Um elemento fundamental de Ruptura é a separação, por meio de um implante, das experiências dos funcionários dentro da empresa Lumon (innies) e fora dela (outies). Mentalmente, eles são essencialmente indivíduos diferentes, com experiências distintas, mas que se afetam mutuamente. Essa é uma experiência narrativa semelhante à que vemos em Amnésia (Memento), um dos melhores filmes de Christopher Nolan, sobre um homem com amnésia de curto prazo (Guy Pearce), que busca vingança pelo assassinato da esposa, embora não consiga formar novas memórias. A narrativa é dividida entre passado e presente, e nós, como público, sabemos coisas que o protagonista não sabe – como acontece na série.
A mencionada intervenção cirúrgica é um elemento fundamental em Ruptura, e também uma tecnologia hipotética que levanta sérias questões éticas: memórias e experiências são manipuladas, e com isso, a identidade das pessoas. A série também apresenta um cenário em que um indivíduo pode se tornar duas pessoas completamente diferentes dependendo de suas vivências. O já clássico Brilho Eterno de uma Mente sem Lembranças aborda algo semelhante: seus dois protagonistas (Kate Winslet e Jim Carrey) são um ex-casal que se submete a um procedimento médico para esquecer um ao outro. Mas será que eles realmente podem evitar se apaixonar novamente e mudar quem são essencialmente?
Parte do charme perturbador de Severance é testemunhar um experimento social perverso, no qual indivíduos são manipulados e usados – contra sua vontade – para o benefício de uma sociedade maior. Isso remete a O Show de Truman, sobre um homem (Jim Carrey) cuja vida se desenrola, sem que ele saiba, em um enorme set de TV para ser transmitido ao mundo inteiro. Isso, até que Truman toma consciência e começa a questionar seu lugar e propósito no mundo.

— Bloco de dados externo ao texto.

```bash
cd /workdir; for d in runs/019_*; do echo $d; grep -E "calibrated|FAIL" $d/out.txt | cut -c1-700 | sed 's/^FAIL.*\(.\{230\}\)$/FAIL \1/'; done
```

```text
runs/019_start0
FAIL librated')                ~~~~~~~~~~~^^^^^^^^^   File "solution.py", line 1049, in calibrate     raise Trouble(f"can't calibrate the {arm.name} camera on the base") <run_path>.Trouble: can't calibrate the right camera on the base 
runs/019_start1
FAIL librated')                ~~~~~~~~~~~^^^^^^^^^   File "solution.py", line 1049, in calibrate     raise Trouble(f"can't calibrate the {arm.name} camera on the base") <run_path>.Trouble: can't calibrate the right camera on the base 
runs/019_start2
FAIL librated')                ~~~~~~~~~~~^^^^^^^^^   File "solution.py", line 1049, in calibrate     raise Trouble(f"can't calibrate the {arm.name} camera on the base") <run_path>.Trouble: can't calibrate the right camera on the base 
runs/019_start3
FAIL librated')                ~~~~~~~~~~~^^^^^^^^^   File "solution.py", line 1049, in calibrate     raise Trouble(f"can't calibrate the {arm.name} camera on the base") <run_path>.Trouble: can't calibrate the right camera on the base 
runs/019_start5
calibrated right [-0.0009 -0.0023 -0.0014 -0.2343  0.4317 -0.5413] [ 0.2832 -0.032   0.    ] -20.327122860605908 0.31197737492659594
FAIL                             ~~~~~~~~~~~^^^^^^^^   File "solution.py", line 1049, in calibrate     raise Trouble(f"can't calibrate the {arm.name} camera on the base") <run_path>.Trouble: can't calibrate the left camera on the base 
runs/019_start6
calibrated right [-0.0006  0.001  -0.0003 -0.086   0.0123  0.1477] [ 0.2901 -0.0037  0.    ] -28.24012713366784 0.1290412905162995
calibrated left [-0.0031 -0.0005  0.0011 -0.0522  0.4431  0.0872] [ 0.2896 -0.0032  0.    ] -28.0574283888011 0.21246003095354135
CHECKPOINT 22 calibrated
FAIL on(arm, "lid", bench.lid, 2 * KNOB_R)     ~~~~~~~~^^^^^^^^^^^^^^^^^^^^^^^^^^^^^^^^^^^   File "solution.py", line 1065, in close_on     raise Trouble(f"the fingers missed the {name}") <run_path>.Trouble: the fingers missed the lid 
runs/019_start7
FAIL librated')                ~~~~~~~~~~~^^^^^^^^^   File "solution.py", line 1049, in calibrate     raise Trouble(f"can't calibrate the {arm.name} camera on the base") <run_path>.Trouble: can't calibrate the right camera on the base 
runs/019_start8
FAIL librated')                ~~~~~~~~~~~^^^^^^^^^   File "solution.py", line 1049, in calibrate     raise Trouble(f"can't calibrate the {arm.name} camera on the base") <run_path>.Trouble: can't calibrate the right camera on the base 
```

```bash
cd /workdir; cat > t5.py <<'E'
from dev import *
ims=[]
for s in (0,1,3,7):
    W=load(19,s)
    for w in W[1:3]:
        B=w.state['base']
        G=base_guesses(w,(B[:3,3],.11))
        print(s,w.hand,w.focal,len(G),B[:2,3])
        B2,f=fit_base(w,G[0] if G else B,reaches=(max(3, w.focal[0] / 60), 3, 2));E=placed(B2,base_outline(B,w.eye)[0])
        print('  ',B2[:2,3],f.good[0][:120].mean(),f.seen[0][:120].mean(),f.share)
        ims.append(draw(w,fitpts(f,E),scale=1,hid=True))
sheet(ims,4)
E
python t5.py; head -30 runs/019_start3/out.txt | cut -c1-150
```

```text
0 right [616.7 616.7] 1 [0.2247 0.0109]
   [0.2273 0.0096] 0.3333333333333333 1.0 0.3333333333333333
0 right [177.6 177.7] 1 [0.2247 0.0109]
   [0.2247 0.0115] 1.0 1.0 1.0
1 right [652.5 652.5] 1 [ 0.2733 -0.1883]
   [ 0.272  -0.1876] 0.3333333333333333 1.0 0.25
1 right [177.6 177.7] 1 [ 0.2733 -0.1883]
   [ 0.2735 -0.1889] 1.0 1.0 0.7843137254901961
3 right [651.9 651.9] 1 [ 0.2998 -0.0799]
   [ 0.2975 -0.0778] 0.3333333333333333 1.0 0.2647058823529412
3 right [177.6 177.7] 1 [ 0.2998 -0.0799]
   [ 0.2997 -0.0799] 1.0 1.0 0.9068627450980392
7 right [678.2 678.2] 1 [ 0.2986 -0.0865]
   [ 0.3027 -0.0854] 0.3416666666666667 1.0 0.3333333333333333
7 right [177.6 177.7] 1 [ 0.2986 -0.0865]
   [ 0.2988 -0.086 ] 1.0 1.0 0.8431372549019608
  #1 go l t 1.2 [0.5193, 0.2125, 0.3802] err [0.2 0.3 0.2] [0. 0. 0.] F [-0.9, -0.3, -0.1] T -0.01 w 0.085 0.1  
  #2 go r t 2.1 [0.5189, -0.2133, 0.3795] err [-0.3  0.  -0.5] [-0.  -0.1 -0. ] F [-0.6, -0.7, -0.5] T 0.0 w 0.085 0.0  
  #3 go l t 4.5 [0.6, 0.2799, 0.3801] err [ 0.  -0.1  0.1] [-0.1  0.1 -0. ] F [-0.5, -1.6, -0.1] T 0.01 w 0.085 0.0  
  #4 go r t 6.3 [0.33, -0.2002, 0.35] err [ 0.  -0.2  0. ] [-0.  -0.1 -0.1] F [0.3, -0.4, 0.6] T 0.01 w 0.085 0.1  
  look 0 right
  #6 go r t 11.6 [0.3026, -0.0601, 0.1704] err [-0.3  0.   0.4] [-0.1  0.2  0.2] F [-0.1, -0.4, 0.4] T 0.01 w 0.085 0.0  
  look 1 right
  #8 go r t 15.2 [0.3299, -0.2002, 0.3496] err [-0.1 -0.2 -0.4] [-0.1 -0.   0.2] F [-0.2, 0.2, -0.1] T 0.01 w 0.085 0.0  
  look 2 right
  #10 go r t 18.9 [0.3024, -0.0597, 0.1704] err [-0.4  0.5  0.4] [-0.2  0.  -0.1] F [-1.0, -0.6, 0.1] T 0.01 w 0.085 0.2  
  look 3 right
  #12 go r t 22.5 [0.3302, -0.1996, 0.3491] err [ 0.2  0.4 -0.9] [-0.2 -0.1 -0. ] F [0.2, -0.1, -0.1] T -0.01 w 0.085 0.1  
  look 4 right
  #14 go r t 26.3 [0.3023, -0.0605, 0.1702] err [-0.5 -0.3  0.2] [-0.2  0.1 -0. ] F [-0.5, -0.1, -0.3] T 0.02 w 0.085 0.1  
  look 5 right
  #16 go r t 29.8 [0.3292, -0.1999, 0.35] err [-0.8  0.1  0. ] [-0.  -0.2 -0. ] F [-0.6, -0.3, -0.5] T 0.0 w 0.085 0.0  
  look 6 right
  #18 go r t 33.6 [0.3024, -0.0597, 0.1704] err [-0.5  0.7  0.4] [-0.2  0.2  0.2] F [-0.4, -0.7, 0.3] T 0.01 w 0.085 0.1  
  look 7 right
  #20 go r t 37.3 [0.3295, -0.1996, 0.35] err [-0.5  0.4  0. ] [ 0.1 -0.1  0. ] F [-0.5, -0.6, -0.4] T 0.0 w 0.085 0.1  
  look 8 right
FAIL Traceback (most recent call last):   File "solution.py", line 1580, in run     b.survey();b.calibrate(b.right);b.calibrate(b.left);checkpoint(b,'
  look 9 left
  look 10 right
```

Os espaços liminares da empresa Lumon – brancos, imaculados, vazios – são um dos aspectos mais inquietantes da série. Podemos ver algo semelhante em THX 1138, o primeiro filme de George Lucas, muitos anos antes de Star Wars. A história se passa em um mundo distópico onde as pessoas não têm nomes completos, apenas combinações de letras e números (como os nomes sem sobrenome em Ruptura). Uma polícia robótica supervisiona a produtividade da sociedade, e os trabalhadores são medicados para obedecer e suprimir emoções humanas, que são proibidas. Uma desumanização diferente e, ao mesmo tempo, muito parecida.
A dualidade dos indivíduos é outro elemento central de Severance. Seu criador, Dan Erickson, já declarou que uma de suas influências principais foi David Lynch, e as marcas de Twin Peaks estão por toda a série. No entanto, outra produção que resgata elementos parecidos é Estrada Perdida (Lost Highway), que também é protagonizada por Patricia Arquette, que assim como a maioria dos personagens de Severance, interpreta uma figura com duplo papel.